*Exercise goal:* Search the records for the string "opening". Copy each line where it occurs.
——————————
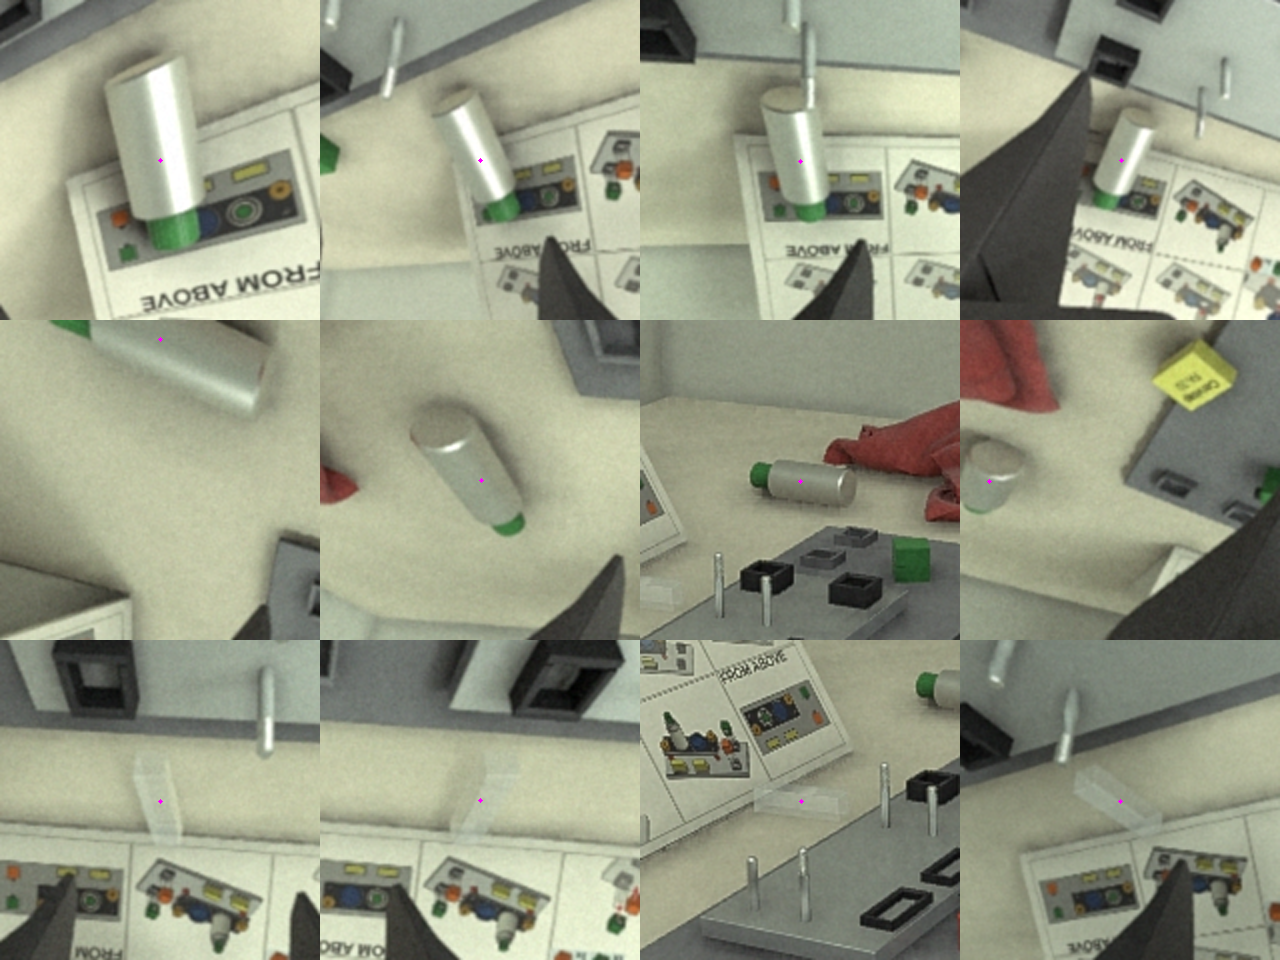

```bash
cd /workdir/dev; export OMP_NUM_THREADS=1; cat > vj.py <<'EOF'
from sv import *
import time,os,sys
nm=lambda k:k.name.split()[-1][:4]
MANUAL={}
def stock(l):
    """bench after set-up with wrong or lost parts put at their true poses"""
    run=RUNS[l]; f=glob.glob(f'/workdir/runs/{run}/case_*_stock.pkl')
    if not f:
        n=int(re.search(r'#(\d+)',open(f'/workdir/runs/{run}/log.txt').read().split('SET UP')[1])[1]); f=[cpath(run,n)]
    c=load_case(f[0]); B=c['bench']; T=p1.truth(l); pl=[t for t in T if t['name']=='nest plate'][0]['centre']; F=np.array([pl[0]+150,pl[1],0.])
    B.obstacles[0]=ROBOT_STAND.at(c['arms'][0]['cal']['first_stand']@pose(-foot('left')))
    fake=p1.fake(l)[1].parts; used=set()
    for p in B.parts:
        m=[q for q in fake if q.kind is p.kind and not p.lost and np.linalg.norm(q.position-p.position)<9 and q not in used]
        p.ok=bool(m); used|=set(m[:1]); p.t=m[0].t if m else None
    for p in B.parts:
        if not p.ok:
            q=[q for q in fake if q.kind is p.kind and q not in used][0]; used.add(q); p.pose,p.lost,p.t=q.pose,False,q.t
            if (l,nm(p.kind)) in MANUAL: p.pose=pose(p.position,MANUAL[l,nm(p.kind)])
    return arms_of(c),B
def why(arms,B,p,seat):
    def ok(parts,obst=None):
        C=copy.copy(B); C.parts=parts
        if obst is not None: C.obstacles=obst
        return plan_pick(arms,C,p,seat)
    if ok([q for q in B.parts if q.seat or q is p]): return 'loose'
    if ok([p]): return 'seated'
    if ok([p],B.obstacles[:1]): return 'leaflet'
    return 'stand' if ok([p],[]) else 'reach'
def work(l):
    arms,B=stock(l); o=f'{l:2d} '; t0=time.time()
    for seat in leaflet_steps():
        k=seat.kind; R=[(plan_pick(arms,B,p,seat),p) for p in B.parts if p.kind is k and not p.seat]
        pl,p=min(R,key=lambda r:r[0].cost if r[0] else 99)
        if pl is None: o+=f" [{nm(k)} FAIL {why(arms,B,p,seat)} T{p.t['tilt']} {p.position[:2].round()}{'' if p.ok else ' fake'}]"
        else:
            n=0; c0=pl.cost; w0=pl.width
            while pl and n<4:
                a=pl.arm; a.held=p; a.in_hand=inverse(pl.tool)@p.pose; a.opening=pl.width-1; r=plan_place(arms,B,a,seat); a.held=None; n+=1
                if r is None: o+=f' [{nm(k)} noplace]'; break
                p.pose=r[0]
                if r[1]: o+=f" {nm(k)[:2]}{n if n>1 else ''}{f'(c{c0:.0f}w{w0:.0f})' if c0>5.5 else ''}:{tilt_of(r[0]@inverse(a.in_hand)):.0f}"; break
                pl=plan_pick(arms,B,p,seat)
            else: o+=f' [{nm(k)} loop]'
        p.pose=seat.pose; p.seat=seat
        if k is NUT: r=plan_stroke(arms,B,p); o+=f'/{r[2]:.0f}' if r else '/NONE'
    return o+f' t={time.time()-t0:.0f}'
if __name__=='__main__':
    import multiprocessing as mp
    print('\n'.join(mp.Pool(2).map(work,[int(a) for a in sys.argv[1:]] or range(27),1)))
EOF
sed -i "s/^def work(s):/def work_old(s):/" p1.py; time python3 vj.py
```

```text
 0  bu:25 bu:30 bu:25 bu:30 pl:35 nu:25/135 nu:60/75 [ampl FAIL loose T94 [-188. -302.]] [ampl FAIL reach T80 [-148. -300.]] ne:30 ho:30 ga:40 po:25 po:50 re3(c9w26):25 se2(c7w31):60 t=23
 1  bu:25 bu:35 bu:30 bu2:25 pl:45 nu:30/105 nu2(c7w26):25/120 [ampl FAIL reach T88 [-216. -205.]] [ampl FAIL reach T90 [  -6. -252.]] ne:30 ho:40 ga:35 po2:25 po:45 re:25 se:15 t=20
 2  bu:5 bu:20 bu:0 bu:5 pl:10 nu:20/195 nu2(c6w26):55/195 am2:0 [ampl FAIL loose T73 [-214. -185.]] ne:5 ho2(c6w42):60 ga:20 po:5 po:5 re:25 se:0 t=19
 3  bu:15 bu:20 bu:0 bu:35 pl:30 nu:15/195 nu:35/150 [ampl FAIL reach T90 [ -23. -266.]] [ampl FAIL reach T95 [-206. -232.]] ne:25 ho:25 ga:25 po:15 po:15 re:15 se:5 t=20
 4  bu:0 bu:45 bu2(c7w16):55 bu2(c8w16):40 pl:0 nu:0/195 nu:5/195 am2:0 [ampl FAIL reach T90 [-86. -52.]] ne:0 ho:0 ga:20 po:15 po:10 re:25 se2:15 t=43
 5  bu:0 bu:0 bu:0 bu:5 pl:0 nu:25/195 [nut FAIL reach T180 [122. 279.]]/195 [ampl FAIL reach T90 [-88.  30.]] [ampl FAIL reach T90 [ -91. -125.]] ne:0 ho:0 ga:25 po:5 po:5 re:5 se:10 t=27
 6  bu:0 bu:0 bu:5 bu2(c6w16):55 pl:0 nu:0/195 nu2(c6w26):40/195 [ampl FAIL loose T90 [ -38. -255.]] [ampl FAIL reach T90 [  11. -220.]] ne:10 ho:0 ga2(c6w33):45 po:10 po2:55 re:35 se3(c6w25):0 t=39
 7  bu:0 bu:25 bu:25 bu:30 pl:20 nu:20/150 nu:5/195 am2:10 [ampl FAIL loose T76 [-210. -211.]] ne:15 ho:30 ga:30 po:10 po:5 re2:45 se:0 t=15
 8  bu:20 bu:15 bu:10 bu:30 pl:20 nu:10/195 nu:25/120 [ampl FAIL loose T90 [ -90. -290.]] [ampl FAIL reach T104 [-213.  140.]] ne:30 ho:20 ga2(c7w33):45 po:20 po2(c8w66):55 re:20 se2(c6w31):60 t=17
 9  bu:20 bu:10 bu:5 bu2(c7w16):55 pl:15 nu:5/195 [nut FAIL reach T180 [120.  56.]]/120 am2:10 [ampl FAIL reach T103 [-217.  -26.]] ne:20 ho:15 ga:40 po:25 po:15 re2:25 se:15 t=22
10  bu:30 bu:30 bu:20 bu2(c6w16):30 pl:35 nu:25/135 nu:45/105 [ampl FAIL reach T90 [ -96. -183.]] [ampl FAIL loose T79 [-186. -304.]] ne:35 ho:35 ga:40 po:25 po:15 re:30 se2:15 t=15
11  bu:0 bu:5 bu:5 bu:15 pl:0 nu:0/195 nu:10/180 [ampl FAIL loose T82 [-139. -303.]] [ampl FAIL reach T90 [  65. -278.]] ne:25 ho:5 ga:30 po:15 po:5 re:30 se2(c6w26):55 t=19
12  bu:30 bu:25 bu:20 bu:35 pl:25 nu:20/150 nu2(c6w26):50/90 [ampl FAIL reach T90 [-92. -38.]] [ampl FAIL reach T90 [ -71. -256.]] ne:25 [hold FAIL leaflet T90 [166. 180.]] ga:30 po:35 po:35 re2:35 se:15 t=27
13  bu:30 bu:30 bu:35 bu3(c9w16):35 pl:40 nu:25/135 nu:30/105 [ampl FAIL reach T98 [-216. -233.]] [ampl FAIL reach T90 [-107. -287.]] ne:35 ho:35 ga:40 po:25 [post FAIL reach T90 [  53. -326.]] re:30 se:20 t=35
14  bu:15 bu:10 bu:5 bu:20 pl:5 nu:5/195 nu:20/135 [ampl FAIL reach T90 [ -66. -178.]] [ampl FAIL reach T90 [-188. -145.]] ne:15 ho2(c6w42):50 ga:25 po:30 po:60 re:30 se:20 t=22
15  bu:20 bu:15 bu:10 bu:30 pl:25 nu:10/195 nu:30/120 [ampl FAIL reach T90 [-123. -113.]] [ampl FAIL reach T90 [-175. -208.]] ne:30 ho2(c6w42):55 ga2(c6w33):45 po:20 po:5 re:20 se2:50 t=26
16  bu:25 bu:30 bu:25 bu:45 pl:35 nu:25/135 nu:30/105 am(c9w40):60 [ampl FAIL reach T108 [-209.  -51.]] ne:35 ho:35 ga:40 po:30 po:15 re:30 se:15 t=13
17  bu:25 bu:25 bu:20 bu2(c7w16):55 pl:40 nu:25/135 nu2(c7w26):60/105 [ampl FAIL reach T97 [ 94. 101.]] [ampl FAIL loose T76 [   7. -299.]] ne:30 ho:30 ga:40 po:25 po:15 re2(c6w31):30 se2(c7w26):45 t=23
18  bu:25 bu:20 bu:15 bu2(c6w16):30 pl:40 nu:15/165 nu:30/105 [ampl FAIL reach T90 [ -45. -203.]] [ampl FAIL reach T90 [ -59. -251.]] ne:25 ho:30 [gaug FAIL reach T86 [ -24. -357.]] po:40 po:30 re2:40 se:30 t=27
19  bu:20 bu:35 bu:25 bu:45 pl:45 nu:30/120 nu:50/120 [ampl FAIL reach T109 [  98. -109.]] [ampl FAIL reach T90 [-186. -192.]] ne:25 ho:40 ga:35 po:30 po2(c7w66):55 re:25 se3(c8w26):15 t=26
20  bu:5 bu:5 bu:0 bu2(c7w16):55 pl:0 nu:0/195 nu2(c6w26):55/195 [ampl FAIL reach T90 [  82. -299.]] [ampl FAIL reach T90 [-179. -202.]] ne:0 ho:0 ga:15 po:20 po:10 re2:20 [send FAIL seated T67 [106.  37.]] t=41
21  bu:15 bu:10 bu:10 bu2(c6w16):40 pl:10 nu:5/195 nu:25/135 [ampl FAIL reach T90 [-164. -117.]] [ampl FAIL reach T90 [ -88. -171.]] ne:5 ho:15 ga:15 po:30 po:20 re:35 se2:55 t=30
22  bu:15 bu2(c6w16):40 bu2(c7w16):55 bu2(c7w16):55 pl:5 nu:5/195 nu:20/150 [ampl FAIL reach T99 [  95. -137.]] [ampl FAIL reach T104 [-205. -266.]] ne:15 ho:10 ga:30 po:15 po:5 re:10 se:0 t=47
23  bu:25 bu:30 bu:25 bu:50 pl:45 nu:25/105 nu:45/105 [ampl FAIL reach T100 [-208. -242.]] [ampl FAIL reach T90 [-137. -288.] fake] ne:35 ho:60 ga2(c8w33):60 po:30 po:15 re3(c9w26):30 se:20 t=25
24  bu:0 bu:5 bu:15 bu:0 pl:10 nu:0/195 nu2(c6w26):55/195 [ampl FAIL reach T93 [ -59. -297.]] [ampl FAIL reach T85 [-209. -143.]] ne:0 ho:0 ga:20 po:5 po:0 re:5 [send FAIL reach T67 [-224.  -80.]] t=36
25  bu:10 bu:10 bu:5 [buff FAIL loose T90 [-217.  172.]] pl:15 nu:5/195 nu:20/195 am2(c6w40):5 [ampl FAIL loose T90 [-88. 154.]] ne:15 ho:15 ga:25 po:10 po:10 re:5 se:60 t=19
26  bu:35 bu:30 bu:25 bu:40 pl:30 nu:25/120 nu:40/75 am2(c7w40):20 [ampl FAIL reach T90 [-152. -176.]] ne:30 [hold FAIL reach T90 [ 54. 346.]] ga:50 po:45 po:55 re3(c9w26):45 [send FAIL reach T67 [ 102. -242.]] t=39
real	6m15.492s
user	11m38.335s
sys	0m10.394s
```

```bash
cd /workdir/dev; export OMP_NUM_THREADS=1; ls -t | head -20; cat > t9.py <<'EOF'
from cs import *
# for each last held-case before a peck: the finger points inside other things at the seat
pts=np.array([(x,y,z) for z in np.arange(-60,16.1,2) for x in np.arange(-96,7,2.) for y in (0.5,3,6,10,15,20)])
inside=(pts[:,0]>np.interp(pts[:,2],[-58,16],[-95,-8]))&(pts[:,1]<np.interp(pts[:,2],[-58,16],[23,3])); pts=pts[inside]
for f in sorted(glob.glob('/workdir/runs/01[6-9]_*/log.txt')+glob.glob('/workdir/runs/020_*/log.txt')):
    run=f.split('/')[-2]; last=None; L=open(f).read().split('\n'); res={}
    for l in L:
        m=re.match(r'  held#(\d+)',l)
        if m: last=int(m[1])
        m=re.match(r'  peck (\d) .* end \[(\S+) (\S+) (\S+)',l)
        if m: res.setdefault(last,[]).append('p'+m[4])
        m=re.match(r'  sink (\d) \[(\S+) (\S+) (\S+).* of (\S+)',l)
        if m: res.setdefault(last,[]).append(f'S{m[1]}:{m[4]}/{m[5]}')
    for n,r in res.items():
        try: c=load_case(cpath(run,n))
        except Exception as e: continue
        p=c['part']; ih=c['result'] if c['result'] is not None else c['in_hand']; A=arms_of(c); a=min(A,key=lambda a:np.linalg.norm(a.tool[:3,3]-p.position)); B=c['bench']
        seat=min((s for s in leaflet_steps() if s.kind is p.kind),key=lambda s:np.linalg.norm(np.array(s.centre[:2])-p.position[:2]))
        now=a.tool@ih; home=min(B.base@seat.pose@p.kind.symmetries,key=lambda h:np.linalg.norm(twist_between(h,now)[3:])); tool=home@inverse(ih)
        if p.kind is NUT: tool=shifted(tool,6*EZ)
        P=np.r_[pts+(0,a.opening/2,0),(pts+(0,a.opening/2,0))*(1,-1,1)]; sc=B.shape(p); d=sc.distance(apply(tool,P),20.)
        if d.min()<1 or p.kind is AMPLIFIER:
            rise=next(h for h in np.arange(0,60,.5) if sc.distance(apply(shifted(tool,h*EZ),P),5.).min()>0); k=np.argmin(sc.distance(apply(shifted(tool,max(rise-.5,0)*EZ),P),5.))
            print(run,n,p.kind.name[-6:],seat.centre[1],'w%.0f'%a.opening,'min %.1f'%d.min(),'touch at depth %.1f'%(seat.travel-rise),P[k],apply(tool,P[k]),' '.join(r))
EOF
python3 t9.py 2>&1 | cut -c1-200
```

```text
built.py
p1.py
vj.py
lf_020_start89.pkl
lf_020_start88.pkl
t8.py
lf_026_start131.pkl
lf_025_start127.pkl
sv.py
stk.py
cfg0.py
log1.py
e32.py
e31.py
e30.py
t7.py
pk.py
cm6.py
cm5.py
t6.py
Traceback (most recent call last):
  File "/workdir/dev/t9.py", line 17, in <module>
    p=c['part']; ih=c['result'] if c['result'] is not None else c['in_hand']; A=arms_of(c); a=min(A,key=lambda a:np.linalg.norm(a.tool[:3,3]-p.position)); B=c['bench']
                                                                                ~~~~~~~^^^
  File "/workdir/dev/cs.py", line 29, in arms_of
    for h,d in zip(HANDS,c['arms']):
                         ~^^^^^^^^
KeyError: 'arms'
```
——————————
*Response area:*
                a=pl.arm; a.held=p; a.in_hand=inverse(pl.tool)@p.pose; a.opening=pl.width-1; r=plan_place(arms,B,a,seat); a.held=None; n+=1
        P=np.r_[pts+(0,a.opening/2,0),(pts+(0,a.opening/2,0))*(1,-1,1)]; sc=B.shape(p); d=sc.distance(apply(tool,P),20.)
            print(run,n,p.kind.name[-6:],seat.centre[1],'w%.0f'%a.opening,'min %.1f'%d.min(),'touch at depth %.1f'%(seat.travel-rise),P[k],apply(tool,P[k]),' '.join(r))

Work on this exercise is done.